Am liebsten wäre es dem Weingut, wenn seine edlen Produkte gar nicht erst in den freien Verkauf kämen. "Der DRC-Handel ist ein Markt der Zuteilung", sagt Böhm, der seit 30 Jahren im Geschäft ist. Rund 6000 Flaschen Romanée-Conti produziert die Domaine in normalen Jahren, zuletzt war der Ertrag jedoch eher gering.
Da die Nachfrage immer das Angebot um ein Vielfaches übersteigt, könnten DRC und der Importeur astronomische Preise aufrufen. Aber das, so Böhm, widerspreche der Tradition des Hauses.
Die Domaine diktiert die Regeln, die Preise stehen weitgehend fest. Wer eine Kiste erwerben darf, ist sofort ein paar tausend Euro reicher. Böhm verkauft deshalb vor allem an Stammkunden. "Wir wollen Spekulation vermeiden", sagt der Importeur, der jede Flasche persönlich ausliefert.
Die Flasche mit der Nummer 03645, sagt Böhm, habe er tatsächlich einem Kunden verkauft. Wie der Fälscher an die Belege kam, könne er sich nicht erklären.
Doch selbst DRC kann nicht verhindern, dass nach dem Tod eines Sammlers die Erben mitunter mehr Spaß an klingender Münze haben als an der Leidenschaft, eine Zig-Tausend-Euro-Flasche zu besitzen. Oder dass ein Afficionado in Geldnot gerät. Und egal von wem man die edlen Tropfen erwirbt: Das Risiko, betrogen zu werden, ist schwer auszuschließen.

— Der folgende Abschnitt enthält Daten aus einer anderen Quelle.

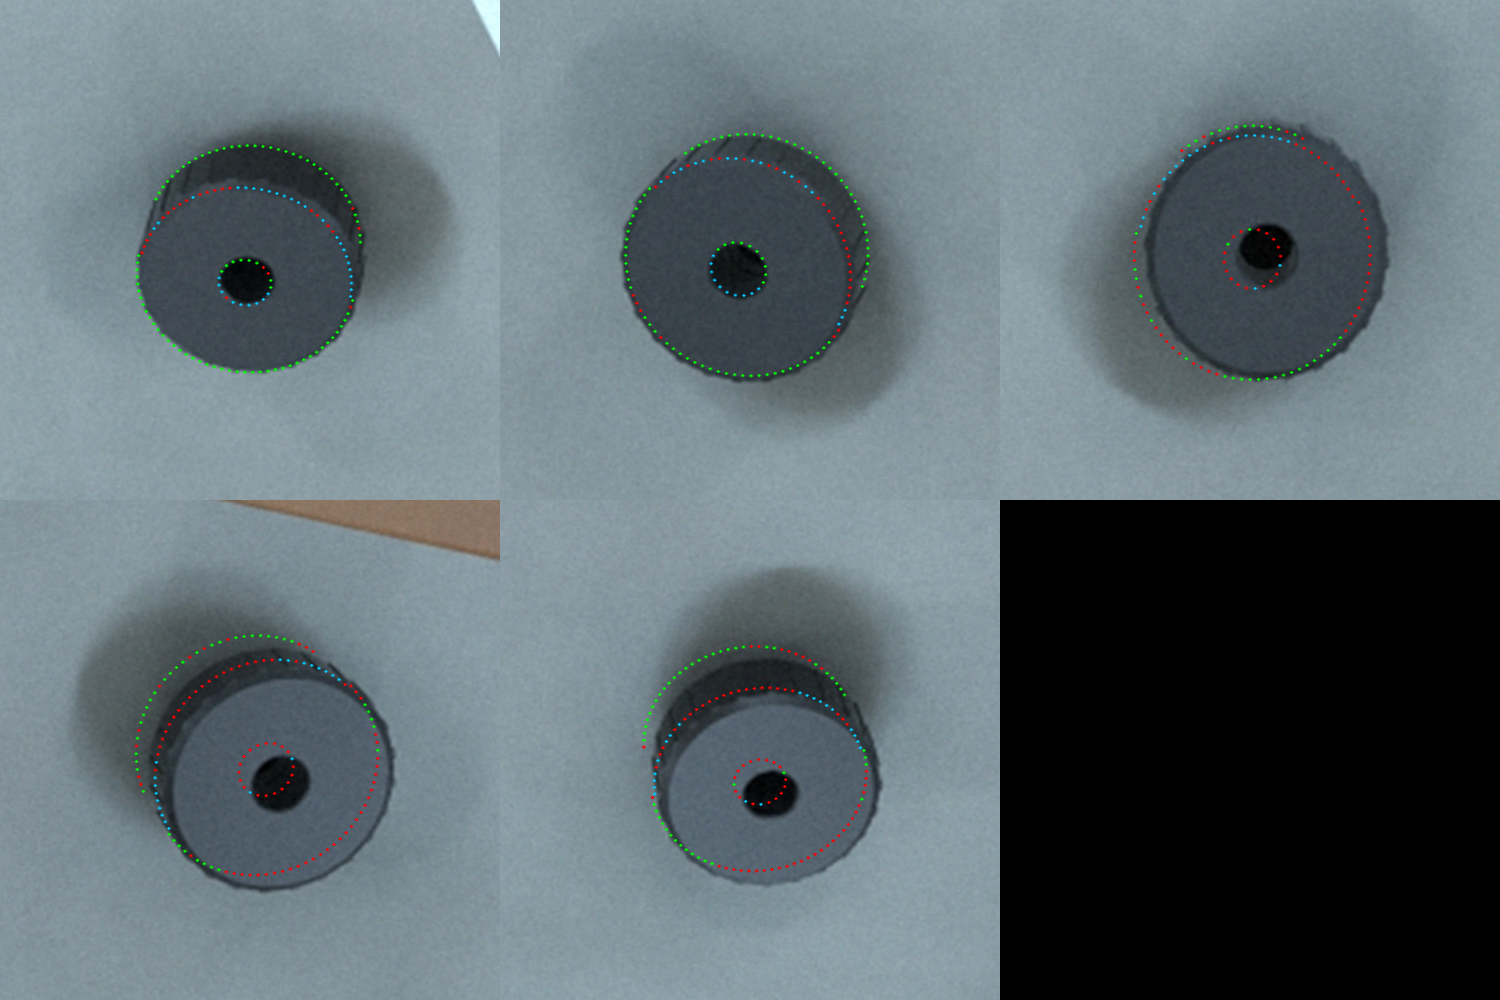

Sogar Experten wie Charlie Trotter, Inhaber eines Sterne-Restaurants in Chicago, werden Opfer von Betrügern. Voriges Jahr verkaufte Trotter eine Magnumflasche DRC, Jahrgang 1945, für 46 200 Dollar. Doch im Jahr 1945 hatte DRC keine einzige Magnumflasche abgefüllt.
Der Darmstädter Weinhändler Bürger widerstand der Versuchung, die fünf mutmaßlich gefälschten Romanée-Conti zu versilbern. Er ging zur Polizei und nahm wieder Kontakt zu Alexej Kudrin auf.
Die nächste Lieferung sollte aus vier Flaschen der Jahrgänge 2009 und 2010 bestehen. Der Preis: 21 500 Euro. Am 17. Oktober wollte der Russe kommen.
Polizisten in Zivil sicherten die Straßen um Bürgers Weinhandel ab. Doch Kudrin erschien nicht.
Am Tag zuvor hatten Polizisten in Italien einen Weinfälscherring auffliegen lassen, ein Vater und sein Sohn kamen in Untersuchungshaft. Ermittler vermuten, dass Kudrin zur Bande gehörte. Er wird jetzt mit Haftbefehl gesucht.
* Kopie des mutmaßlich gefälschten Ausweispapiers.